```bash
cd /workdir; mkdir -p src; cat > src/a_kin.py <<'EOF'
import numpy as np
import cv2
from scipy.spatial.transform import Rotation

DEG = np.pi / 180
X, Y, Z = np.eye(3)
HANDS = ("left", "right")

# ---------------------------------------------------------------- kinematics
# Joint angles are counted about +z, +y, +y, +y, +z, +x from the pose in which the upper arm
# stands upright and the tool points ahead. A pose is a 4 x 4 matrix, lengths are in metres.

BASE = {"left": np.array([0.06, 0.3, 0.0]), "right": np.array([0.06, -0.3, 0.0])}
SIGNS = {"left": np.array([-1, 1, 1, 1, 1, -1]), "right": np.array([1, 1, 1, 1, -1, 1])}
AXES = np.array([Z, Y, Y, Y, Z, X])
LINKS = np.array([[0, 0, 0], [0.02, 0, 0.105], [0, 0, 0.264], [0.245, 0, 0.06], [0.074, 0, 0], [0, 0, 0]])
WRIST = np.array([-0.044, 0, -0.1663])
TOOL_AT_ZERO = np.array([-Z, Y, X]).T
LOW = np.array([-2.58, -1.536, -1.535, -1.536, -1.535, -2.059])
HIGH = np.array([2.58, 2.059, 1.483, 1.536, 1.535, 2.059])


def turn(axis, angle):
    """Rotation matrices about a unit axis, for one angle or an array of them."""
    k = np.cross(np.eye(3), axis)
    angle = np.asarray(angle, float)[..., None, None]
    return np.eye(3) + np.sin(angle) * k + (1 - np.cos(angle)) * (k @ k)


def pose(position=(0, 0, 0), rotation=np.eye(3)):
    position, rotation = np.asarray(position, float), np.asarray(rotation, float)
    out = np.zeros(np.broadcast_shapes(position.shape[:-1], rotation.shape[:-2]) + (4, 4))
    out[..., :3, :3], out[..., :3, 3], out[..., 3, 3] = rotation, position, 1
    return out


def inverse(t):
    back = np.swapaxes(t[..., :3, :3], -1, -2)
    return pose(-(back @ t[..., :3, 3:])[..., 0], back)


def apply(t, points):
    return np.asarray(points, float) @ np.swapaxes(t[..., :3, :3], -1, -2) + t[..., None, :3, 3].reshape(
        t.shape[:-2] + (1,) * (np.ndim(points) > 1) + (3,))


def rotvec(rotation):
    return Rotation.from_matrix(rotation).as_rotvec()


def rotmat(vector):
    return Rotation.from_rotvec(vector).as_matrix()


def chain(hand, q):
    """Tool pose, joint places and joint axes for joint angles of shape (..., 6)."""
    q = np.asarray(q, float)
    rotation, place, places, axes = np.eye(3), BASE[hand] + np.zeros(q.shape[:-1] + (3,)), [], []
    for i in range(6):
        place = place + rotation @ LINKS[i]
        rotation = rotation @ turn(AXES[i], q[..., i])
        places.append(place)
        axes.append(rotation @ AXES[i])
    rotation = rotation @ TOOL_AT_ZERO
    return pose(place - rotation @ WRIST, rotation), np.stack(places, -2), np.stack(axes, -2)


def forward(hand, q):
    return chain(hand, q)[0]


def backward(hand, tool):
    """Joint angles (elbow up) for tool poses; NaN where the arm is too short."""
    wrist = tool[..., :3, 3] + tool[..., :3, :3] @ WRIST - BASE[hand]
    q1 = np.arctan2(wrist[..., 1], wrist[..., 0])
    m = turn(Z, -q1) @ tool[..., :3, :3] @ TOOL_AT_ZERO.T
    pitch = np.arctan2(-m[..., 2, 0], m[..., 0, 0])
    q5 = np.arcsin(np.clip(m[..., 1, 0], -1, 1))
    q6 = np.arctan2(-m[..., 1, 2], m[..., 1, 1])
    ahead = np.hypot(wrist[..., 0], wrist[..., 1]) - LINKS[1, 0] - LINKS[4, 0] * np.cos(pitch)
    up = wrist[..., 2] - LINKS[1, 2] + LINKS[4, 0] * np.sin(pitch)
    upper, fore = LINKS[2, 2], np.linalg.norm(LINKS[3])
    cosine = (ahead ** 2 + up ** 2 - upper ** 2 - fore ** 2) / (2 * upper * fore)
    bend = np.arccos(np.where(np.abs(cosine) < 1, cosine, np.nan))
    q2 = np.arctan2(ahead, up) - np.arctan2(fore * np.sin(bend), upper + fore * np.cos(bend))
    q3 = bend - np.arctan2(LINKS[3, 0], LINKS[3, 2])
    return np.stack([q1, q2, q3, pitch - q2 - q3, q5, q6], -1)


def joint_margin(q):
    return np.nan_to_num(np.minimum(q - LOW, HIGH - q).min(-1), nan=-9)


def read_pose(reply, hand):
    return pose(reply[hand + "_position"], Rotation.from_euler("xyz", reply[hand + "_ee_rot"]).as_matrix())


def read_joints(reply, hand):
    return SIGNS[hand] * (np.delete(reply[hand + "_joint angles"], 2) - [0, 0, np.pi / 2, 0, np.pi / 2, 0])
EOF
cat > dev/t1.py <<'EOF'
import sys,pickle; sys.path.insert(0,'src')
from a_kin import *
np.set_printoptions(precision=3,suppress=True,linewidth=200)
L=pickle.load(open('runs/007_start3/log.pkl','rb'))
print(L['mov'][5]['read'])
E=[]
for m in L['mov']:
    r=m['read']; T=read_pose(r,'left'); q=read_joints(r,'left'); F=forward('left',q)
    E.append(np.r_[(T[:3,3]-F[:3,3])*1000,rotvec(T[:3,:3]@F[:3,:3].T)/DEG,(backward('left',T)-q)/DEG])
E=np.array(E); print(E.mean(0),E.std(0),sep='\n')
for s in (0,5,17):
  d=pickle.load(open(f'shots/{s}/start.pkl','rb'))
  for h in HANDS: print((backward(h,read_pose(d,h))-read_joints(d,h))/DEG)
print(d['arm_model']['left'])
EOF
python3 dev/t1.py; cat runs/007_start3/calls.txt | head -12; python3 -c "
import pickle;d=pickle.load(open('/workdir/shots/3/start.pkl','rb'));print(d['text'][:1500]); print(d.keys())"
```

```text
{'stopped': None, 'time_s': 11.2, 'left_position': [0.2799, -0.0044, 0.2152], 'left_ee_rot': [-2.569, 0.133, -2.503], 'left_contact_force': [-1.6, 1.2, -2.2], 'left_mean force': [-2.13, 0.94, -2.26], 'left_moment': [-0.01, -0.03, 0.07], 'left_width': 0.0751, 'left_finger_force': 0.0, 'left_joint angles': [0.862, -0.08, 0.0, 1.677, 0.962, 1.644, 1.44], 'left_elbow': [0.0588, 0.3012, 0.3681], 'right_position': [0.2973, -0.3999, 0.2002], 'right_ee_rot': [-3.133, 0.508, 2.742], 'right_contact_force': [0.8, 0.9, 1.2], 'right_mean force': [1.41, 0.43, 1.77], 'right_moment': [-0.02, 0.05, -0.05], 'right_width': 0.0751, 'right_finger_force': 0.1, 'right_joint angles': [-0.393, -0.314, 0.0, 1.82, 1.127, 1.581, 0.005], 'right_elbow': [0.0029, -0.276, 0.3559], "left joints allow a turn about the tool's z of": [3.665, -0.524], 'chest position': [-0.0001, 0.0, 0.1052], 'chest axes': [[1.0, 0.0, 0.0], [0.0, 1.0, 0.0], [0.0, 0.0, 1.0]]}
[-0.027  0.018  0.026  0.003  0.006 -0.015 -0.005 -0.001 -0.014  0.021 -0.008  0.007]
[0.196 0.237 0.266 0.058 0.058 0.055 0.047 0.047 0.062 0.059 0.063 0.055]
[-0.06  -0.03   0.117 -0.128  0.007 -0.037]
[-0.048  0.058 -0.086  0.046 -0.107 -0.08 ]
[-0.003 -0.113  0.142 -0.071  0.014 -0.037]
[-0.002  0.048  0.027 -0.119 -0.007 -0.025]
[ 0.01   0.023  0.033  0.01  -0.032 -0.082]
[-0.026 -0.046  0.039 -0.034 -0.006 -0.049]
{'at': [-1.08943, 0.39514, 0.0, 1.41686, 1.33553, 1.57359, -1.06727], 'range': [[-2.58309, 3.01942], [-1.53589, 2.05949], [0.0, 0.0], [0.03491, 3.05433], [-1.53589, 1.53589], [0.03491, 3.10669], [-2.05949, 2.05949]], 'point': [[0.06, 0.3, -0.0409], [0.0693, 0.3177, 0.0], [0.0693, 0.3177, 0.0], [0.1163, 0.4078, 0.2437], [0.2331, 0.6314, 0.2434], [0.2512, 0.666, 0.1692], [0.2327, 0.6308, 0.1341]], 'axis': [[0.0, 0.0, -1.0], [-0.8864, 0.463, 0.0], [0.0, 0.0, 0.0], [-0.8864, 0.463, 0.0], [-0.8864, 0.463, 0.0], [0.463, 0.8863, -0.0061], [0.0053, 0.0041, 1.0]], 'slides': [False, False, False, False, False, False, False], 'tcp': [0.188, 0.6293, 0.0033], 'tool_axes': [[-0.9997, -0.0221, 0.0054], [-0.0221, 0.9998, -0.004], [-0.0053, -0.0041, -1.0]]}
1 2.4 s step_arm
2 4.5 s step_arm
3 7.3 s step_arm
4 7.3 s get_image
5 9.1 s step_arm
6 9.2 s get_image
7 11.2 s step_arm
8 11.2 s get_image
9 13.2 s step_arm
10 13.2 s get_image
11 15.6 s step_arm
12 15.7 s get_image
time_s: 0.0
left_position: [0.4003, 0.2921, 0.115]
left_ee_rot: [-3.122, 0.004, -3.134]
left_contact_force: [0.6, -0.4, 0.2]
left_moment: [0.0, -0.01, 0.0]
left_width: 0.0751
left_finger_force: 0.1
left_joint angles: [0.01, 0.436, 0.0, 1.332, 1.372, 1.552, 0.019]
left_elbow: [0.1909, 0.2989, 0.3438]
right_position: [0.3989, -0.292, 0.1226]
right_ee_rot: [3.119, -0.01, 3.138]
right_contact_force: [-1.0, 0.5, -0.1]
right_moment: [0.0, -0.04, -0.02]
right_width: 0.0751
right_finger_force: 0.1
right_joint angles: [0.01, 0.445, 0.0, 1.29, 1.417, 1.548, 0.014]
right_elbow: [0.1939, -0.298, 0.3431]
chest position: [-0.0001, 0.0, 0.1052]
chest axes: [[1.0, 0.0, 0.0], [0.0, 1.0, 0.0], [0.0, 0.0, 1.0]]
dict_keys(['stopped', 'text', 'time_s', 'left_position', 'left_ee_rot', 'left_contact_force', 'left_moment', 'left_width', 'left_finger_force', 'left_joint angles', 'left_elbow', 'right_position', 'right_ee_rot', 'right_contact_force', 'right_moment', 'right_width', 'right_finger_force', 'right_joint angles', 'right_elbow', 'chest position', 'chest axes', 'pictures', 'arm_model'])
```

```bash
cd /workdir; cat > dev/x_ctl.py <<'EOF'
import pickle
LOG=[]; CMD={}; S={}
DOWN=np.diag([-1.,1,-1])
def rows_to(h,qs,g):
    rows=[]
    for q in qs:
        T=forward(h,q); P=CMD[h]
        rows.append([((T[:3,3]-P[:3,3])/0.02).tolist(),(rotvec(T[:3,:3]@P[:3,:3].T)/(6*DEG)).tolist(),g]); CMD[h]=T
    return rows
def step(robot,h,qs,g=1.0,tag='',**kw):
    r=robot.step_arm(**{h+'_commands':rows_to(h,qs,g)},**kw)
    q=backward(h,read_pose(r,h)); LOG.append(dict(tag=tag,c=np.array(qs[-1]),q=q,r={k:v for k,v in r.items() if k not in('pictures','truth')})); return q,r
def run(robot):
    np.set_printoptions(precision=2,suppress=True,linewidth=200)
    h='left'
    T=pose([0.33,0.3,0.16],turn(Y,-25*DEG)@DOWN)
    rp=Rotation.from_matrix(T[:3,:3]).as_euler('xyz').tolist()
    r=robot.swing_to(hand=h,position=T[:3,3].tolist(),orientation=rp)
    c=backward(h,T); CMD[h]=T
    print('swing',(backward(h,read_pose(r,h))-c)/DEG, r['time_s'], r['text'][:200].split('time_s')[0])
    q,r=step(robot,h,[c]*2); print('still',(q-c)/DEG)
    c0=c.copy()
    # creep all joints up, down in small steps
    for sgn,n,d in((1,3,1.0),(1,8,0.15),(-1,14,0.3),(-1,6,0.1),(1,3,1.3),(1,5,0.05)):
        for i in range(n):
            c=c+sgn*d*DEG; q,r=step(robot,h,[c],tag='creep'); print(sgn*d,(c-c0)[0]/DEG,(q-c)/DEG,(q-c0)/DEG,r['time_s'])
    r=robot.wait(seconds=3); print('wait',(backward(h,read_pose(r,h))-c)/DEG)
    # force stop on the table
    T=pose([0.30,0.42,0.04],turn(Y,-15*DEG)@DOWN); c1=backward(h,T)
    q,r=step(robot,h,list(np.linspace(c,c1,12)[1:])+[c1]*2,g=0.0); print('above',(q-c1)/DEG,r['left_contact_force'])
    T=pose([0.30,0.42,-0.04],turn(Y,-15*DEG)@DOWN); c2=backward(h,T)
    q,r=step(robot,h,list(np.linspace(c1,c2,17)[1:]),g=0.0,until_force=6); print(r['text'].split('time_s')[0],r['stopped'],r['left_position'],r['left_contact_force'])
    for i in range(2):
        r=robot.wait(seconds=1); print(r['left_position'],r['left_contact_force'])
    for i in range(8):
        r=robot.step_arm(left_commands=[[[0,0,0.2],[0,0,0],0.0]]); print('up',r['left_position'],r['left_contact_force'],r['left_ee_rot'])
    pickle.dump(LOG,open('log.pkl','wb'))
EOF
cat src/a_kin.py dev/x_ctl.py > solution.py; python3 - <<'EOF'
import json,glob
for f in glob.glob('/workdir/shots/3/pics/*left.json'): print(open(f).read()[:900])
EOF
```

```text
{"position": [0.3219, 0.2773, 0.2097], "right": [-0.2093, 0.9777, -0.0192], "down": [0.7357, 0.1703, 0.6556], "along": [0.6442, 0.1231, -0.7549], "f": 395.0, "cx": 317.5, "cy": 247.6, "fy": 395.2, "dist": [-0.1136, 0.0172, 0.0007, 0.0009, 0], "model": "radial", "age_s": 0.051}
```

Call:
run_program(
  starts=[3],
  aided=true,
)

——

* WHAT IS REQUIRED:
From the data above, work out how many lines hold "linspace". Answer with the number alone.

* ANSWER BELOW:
2